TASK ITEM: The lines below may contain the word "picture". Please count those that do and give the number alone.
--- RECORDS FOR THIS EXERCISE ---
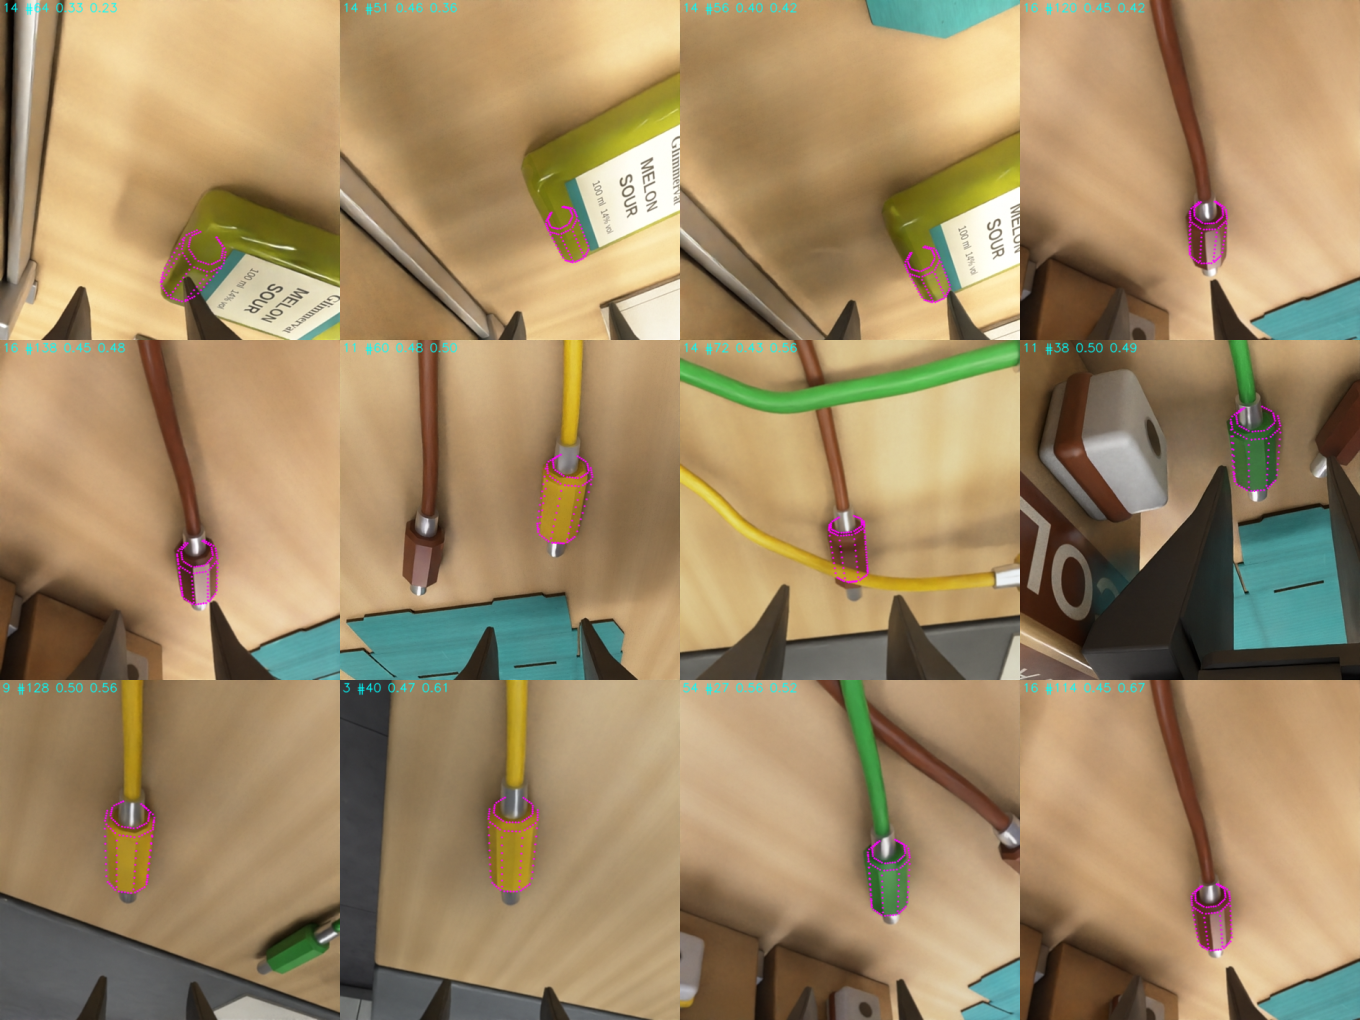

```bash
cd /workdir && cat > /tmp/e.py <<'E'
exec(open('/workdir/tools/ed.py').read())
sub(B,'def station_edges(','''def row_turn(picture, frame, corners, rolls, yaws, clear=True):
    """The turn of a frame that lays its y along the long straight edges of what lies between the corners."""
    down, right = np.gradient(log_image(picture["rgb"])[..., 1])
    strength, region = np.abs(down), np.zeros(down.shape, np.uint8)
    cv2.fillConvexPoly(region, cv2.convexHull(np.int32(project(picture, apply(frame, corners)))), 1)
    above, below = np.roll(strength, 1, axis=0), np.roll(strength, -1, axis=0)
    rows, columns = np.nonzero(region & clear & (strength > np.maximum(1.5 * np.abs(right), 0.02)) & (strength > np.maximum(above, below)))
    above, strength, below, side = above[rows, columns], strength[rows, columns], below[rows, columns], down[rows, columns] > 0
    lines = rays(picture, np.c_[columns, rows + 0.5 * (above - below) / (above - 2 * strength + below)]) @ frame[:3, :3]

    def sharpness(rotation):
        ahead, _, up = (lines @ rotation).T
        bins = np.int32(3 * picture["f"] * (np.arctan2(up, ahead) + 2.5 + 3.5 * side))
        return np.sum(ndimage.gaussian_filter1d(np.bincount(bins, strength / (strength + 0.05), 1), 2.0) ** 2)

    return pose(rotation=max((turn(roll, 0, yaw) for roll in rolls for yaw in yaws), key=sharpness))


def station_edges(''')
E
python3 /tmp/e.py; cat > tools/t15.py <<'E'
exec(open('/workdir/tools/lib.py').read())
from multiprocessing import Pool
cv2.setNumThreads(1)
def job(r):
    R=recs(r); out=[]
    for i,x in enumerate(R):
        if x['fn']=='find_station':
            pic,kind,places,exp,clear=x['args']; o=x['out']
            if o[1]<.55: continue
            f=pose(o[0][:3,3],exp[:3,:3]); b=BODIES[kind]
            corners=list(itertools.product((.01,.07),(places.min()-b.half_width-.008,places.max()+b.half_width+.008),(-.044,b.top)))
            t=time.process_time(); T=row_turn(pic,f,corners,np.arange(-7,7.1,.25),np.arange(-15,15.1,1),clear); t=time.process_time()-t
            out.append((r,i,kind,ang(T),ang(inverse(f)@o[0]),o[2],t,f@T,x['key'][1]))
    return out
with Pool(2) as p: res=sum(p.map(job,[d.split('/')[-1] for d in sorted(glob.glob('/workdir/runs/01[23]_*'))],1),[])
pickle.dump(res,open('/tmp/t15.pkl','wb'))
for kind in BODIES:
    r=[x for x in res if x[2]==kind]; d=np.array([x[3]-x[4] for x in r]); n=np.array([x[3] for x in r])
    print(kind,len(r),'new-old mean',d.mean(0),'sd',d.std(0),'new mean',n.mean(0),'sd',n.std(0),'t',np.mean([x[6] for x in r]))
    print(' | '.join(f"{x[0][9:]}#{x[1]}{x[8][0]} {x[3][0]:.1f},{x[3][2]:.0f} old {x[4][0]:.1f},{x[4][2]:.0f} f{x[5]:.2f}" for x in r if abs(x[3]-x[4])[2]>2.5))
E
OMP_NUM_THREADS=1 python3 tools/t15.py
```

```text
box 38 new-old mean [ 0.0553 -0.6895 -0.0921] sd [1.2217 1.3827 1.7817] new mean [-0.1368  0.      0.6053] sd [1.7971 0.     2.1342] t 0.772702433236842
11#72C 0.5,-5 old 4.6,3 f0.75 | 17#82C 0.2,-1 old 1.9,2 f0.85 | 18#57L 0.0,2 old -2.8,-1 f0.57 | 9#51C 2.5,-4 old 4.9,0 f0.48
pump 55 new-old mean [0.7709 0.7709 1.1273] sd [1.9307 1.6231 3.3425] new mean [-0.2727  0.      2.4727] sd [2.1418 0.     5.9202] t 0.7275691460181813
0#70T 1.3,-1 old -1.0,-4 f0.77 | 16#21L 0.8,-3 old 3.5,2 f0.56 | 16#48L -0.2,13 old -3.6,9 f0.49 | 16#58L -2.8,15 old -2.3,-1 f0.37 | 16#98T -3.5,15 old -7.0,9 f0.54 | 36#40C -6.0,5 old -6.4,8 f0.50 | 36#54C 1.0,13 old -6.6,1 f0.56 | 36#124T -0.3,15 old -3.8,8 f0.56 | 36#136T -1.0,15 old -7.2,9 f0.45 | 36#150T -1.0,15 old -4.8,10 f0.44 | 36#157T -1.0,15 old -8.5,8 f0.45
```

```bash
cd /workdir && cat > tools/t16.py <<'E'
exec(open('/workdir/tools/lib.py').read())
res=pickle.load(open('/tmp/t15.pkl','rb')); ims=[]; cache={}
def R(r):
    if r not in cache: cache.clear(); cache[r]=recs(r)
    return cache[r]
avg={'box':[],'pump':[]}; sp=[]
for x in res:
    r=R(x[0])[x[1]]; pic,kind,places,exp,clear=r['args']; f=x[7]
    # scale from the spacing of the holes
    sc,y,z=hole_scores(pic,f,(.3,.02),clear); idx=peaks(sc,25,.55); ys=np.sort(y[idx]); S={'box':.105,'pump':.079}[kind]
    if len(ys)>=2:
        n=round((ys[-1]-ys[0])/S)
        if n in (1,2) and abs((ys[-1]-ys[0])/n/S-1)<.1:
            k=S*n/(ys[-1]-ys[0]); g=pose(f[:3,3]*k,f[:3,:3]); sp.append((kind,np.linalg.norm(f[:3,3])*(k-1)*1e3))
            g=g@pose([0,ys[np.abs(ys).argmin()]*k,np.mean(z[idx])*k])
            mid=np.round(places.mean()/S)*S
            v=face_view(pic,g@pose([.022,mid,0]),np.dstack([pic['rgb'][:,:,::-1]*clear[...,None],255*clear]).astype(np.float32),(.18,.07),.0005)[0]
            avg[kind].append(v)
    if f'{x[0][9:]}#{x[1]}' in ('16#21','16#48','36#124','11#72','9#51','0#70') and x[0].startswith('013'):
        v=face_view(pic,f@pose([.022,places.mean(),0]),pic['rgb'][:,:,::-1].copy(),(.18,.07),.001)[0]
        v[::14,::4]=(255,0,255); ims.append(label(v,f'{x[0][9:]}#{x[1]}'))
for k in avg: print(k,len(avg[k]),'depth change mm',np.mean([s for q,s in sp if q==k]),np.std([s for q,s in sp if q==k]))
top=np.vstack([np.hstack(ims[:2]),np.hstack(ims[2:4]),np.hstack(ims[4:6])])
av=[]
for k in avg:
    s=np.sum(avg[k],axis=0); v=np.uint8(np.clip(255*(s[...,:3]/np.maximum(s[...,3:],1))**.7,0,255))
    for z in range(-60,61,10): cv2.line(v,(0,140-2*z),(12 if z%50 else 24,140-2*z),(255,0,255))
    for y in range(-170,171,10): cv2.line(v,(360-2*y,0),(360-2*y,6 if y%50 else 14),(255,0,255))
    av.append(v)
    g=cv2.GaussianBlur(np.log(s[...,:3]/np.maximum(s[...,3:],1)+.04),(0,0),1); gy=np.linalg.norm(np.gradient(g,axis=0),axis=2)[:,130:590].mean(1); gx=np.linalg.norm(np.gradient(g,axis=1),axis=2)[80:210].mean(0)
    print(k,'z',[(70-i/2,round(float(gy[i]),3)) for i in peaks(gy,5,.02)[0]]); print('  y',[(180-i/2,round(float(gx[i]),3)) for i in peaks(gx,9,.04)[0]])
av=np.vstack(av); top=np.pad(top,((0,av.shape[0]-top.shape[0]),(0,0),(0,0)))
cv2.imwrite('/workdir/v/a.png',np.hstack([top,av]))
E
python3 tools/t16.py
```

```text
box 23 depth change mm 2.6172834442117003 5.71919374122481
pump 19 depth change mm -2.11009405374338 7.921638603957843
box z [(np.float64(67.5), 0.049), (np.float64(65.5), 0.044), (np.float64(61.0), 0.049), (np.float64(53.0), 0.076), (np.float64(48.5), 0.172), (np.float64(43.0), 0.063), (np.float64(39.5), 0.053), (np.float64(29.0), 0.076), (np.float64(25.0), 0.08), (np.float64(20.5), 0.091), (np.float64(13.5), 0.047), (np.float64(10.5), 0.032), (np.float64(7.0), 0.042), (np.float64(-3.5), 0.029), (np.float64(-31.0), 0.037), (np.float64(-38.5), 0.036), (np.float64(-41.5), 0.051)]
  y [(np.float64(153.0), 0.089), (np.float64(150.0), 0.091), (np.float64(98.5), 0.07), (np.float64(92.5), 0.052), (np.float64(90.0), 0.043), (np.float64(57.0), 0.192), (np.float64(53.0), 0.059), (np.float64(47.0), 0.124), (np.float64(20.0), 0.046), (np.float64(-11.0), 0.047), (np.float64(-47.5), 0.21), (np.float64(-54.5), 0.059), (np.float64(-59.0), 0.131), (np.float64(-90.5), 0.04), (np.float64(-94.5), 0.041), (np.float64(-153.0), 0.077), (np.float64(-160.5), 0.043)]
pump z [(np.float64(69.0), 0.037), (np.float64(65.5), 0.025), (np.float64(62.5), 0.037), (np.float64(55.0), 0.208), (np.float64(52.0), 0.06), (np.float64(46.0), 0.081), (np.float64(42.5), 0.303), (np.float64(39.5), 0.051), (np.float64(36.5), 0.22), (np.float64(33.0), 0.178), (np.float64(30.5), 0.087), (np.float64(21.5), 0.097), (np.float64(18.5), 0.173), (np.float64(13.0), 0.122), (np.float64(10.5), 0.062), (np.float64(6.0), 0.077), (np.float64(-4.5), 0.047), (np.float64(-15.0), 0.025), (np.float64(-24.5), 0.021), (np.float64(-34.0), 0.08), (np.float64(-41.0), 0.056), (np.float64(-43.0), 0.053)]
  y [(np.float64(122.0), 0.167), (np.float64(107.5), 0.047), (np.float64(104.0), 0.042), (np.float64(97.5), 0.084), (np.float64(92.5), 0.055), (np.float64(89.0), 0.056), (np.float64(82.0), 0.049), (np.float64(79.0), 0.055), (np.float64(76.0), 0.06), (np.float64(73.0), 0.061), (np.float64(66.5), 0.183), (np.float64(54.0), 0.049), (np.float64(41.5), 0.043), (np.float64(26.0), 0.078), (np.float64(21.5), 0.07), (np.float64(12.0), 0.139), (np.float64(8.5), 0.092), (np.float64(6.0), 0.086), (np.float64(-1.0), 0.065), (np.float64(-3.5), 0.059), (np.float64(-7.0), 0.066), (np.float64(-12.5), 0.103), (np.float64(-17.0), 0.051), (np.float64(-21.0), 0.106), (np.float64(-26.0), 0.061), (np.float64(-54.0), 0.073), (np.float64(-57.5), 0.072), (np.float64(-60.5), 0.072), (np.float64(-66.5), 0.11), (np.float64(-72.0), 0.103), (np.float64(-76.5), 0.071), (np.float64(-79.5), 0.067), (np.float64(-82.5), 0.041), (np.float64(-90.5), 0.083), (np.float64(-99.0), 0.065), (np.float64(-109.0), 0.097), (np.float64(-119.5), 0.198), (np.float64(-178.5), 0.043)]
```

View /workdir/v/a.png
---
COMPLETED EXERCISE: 5